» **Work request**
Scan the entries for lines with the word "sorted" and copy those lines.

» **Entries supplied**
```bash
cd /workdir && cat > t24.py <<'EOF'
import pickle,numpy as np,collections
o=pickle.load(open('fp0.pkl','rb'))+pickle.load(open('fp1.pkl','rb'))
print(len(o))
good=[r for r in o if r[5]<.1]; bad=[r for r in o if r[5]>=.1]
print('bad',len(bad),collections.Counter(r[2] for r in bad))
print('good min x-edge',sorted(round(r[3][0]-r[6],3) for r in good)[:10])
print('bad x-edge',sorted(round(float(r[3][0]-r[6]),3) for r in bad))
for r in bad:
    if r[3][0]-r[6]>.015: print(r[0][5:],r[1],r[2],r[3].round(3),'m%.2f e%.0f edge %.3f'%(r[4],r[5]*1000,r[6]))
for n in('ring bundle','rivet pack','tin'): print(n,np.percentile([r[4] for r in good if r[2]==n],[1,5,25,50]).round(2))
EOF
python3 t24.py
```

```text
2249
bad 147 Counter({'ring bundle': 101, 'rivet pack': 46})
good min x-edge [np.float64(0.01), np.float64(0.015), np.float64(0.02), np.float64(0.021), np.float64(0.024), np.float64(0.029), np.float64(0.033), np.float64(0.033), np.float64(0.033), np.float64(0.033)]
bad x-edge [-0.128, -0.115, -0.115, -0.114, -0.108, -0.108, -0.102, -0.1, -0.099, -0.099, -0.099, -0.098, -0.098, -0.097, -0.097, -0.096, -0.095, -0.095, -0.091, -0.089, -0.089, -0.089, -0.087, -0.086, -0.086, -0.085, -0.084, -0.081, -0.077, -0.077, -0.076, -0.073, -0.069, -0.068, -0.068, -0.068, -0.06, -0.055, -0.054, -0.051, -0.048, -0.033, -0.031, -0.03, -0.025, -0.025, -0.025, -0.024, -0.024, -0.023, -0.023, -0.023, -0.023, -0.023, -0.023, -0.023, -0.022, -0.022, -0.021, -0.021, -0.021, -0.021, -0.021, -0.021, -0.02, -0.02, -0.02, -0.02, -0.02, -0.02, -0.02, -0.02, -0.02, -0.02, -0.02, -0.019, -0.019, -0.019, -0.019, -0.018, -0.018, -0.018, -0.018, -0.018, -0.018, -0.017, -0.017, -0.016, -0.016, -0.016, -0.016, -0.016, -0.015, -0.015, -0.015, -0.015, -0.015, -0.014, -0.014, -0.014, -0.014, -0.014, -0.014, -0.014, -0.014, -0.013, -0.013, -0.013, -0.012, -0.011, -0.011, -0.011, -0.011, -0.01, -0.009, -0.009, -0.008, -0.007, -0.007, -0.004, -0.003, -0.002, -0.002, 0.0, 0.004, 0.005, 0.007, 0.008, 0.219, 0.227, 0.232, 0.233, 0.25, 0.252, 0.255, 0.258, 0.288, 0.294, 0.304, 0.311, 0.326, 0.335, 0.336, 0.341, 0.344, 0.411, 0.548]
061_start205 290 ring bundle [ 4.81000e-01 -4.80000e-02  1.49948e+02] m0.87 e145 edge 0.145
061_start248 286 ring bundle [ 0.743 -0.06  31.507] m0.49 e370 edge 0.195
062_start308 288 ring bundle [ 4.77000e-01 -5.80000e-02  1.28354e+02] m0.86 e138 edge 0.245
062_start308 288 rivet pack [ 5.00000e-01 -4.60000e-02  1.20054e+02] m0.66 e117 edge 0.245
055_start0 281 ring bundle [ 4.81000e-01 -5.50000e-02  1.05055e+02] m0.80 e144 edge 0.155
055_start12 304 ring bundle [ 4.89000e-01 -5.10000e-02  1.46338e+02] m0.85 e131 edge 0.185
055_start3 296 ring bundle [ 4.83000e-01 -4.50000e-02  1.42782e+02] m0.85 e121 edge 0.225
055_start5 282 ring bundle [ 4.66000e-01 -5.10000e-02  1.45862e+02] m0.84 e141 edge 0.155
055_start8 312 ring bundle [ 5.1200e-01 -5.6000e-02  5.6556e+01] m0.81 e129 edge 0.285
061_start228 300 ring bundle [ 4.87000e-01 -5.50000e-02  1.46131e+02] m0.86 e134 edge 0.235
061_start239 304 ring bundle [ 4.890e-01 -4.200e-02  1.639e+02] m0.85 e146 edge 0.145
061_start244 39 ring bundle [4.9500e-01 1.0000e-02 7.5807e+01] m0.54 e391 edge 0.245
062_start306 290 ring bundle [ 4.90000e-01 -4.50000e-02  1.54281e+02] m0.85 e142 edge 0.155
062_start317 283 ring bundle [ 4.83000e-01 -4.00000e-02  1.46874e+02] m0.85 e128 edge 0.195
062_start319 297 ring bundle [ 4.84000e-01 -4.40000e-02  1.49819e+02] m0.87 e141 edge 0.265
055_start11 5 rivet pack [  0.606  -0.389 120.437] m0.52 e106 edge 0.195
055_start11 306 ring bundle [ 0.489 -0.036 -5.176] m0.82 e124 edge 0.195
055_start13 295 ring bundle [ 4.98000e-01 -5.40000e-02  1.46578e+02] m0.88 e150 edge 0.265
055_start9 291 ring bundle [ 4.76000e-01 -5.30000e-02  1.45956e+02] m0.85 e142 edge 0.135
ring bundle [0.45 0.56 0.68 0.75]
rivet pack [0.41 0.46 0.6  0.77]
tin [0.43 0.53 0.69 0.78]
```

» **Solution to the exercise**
print('good min x-edge',sorted(round(r[3][0]-r[6],3) for r in good)[:10])
print('bad x-edge',sorted(round(float(r[3][0]-r[6]),3) for r in bad))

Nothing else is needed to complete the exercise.